In 1975, the Quesnel Millionaires and Prince George Spruce Kings joined the Peace Junior B Hockey League (PJBHL). The PJBHL already included the Fort St. John Huskies, Dawson Creek Canucks, and Grande Prairie North Stars. Previously, Fort St. John won the Cyclone Taylor Cup as British Columbia Jr. B Champions in 1969 as a member of the Peace Jr. B League. With the expansion, the PJBHL became the Peace-Cariboo Junior Hockey League (PCJHL). The first championship of the new PCJHL was won by Prince George, but Quesnel won the league and the Cyclone Taylor Cup as BC Champions in 1977, 1978, and 1979 and the Grande Prairie North Stars won the Russ Barnes Trophy and Alberta champions in 1976.

In 1980 the PCJHL became a Junior "A" League, one season after the British Columbia Junior Hockey League-Pacific Coast Junior Hockey League merger. The league's most successful team, by far, was the Prince George Spruce Kings. Every season, their playoff champion earned the right to play for the Mowat Cup, the British Columbia Junior "A" Title. The PCJHL/RMJHL was eligible for the Royal Bank Cup, the Junior "A" National Title.

In 1991, the PCJHL doubled in size when it took in a portion of the Jr. B KIJHL and was renamed the Rocky Mountain Junior Hockey League (RMJHL). The newcomers, which were concentrated in the southern region, formed the Kootenay Division, and the teams in the northern region formed the Peace-Cariboo Division.

In 1995, the Trail Smoke Eaters moved to the British Columbia Hockey League.

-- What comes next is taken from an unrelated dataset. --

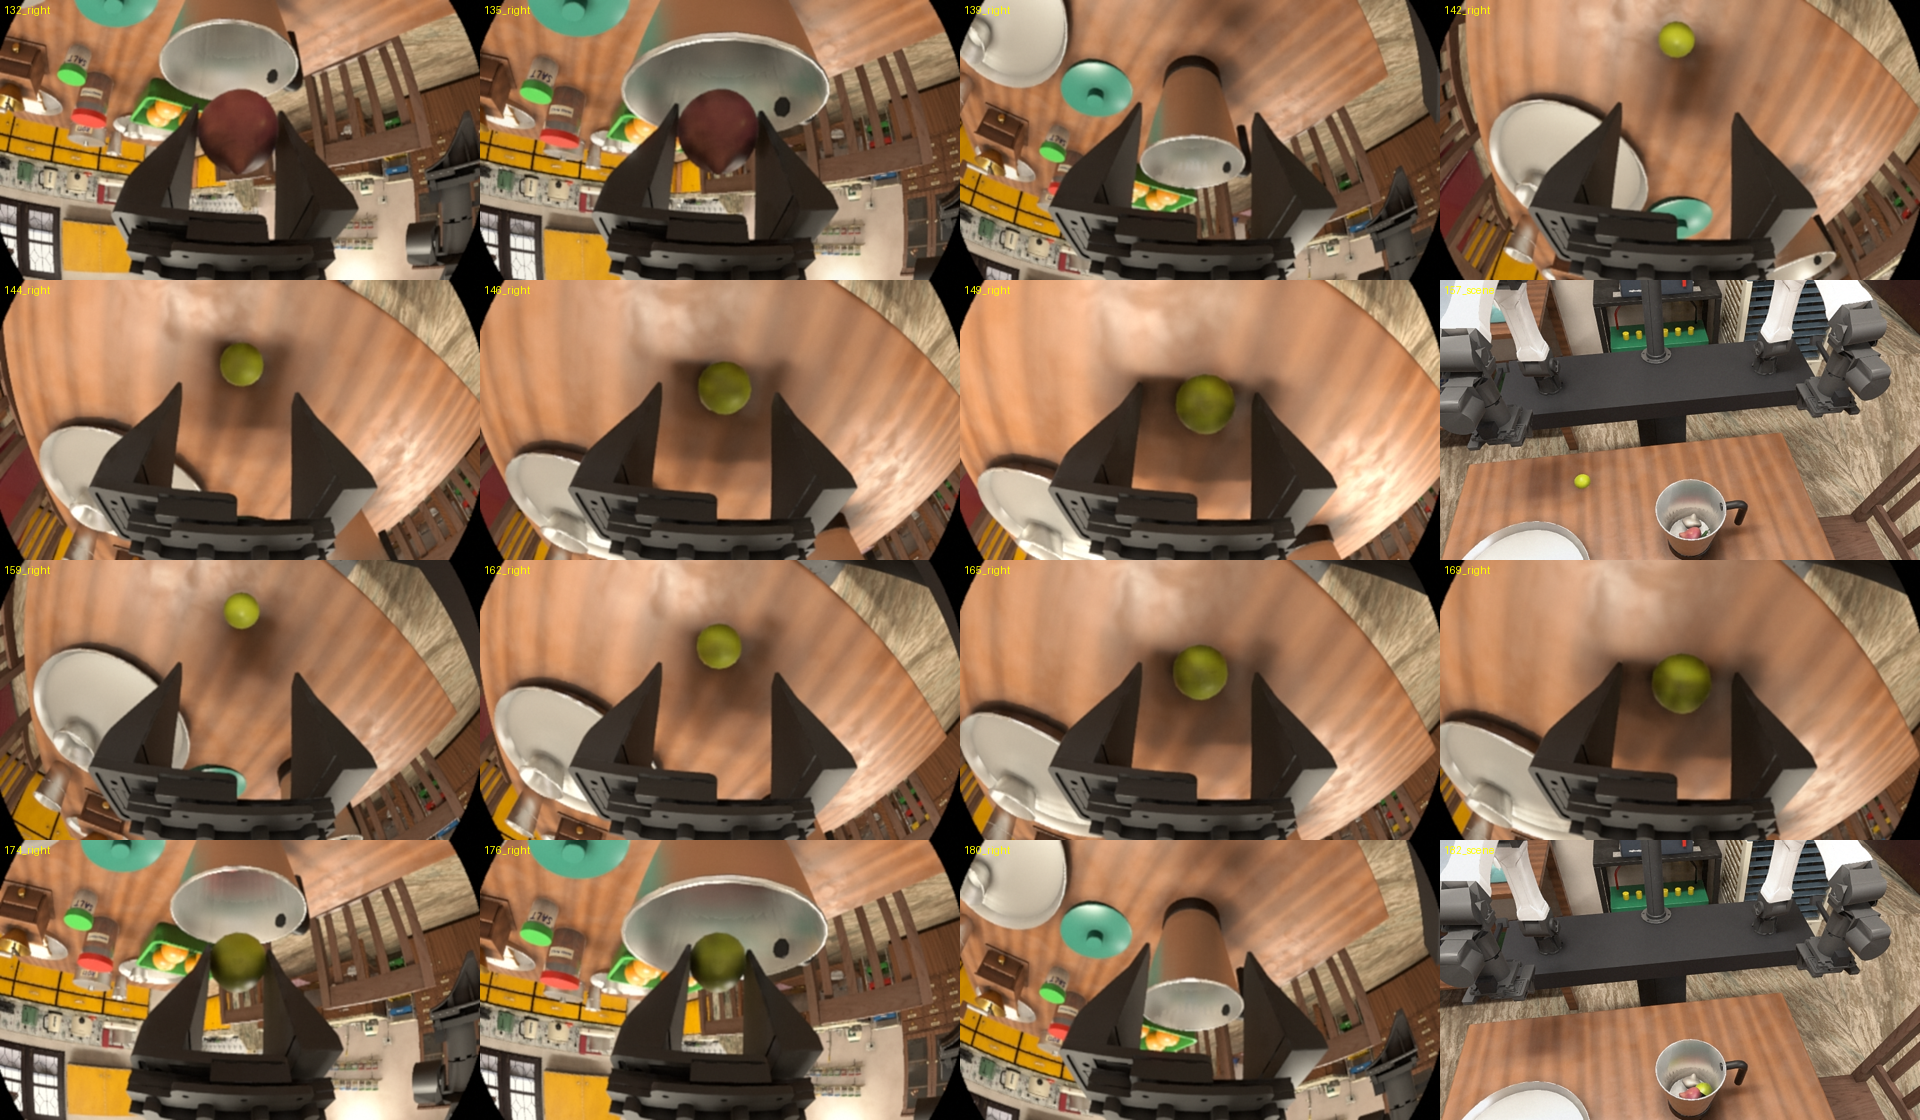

In 1996, the entire Peace-Cariboo Division departed the league: the Prince George Spruce Kings and Quesnel Millionaires moved to the BCHL, the Grande Prairie Chiefs moved to the AJHL, the Williams Lake Mustangs folded, and the Fort St. John Huskies moved to Hockey Alberta's North West Junior Hockey League. The Castlegar Rebels joined in 1996, but returned to the KIJHL in 1998. The Cranbrook Colts folded in 1998.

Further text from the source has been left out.